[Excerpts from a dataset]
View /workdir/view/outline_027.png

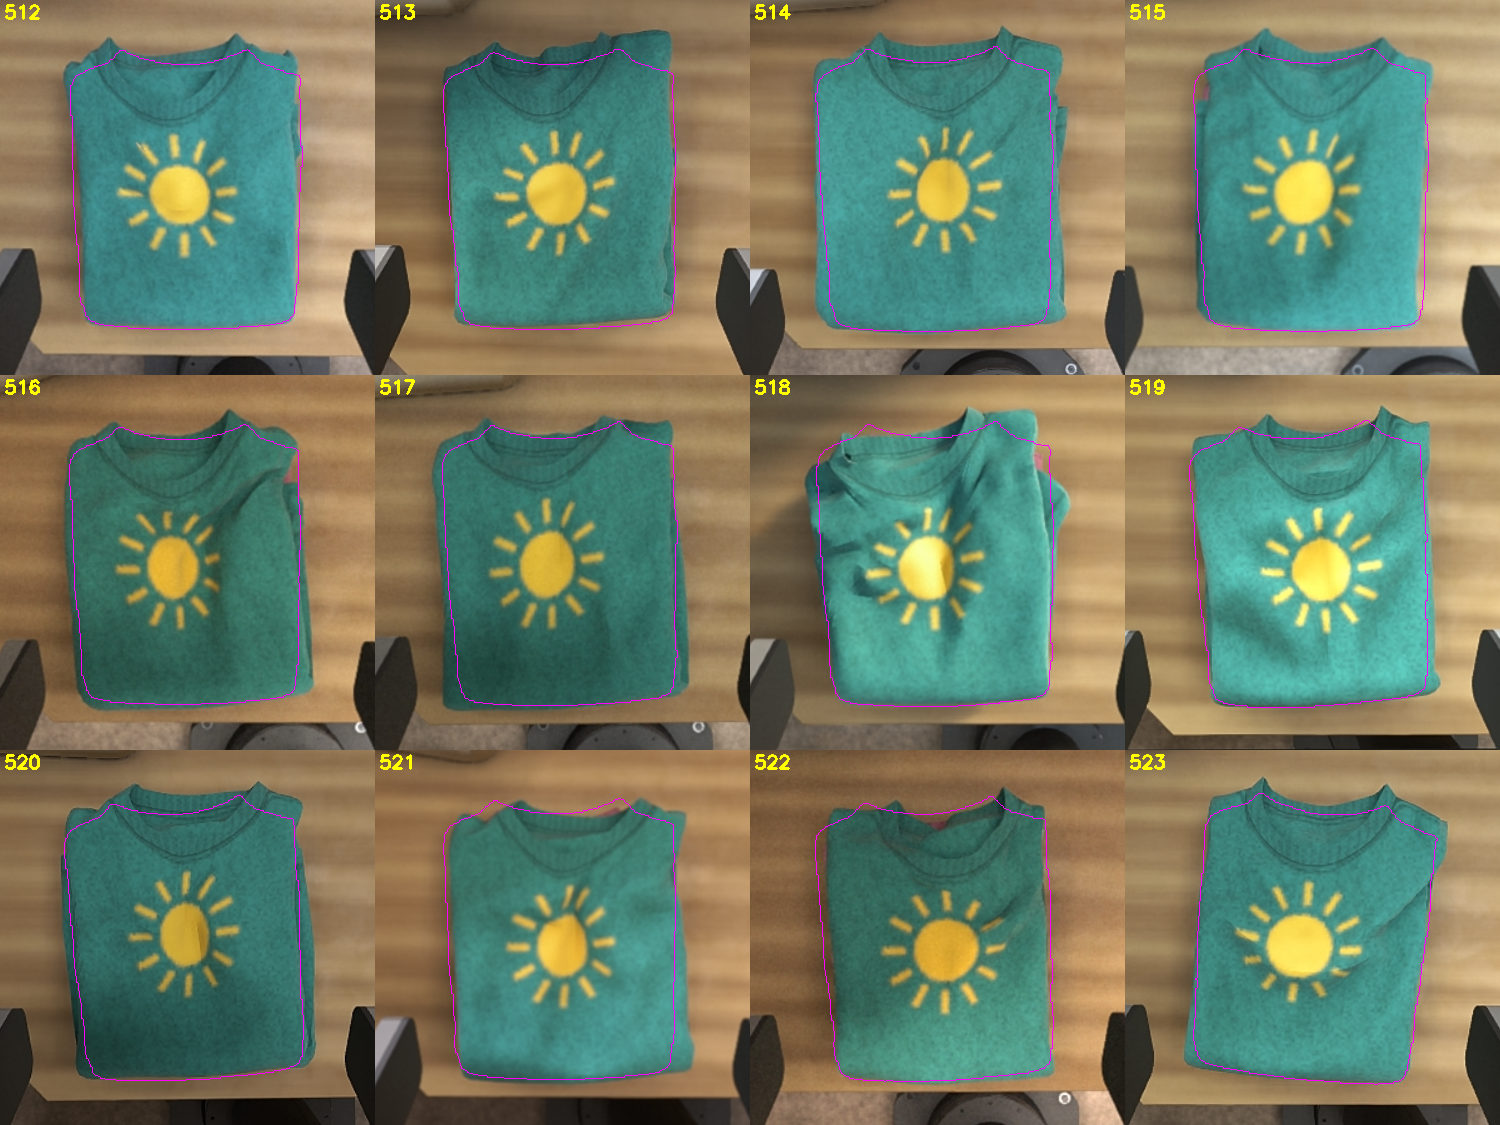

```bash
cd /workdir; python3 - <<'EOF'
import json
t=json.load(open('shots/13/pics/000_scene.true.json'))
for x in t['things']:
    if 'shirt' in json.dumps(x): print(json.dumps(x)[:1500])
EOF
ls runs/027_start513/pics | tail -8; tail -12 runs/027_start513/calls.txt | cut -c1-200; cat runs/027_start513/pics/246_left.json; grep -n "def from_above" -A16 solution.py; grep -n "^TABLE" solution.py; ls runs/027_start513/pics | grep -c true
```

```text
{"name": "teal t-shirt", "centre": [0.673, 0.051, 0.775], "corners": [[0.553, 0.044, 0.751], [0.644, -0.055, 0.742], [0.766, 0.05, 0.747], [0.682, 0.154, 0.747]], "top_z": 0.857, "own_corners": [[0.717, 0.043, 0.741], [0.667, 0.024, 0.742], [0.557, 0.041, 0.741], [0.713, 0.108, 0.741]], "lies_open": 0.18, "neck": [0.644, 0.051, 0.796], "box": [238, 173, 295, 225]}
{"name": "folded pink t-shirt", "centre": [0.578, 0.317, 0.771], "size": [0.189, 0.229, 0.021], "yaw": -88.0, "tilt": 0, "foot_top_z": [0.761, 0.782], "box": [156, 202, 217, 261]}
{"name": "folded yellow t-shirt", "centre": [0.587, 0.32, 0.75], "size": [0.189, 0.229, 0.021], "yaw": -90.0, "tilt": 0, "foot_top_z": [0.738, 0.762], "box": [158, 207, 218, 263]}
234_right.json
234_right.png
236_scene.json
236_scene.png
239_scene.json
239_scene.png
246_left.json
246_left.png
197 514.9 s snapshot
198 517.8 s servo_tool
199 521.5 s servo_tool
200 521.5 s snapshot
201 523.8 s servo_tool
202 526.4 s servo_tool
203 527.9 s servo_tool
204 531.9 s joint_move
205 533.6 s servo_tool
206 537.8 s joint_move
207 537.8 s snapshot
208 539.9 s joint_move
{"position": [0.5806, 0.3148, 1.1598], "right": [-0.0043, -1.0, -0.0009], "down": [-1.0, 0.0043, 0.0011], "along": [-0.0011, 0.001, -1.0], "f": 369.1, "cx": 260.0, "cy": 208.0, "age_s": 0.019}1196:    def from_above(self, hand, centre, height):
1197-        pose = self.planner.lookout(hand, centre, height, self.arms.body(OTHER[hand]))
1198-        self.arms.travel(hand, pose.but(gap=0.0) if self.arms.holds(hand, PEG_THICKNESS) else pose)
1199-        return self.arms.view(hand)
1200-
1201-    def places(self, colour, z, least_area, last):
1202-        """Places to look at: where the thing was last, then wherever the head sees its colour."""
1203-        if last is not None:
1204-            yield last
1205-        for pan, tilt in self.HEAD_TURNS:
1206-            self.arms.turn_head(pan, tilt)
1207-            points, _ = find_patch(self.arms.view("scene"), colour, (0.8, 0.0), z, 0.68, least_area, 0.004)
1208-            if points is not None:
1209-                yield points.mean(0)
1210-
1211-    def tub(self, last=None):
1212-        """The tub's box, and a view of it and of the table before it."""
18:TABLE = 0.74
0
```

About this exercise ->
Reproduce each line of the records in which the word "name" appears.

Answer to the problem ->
{"name": "teal t-shirt", "centre": [0.673, 0.051, 0.775], "corners": [[0.553, 0.044, 0.751], [0.644, -0.055, 0.742], [0.766, 0.05, 0.747], [0.682, 0.154, 0.747]], "top_z": 0.857, "own_corners": [[0.717, 0.043, 0.741], [0.667, 0.024, 0.742], [0.557, 0.041, 0.741], [0.713, 0.108, 0.741]], "lies_open": 0.18, "neck": [0.644, 0.051, 0.796], "box": [238, 173, 295, 225]}
{"name": "folded pink t-shirt", "centre": [0.578, 0.317, 0.771], "size": [0.189, 0.229, 0.021], "yaw": -88.0, "tilt": 0, "foot_top_z": [0.761, 0.782], "box": [156, 202, 217, 261]}
{"name": "folded yellow t-shirt", "centre": [0.587, 0.32, 0.75], "size": [0.189, 0.229, 0.021], "yaw": -90.0, "tilt": 0, "foot_top_z": [0.738, 0.762], "box": [158, 207, 218, 263]}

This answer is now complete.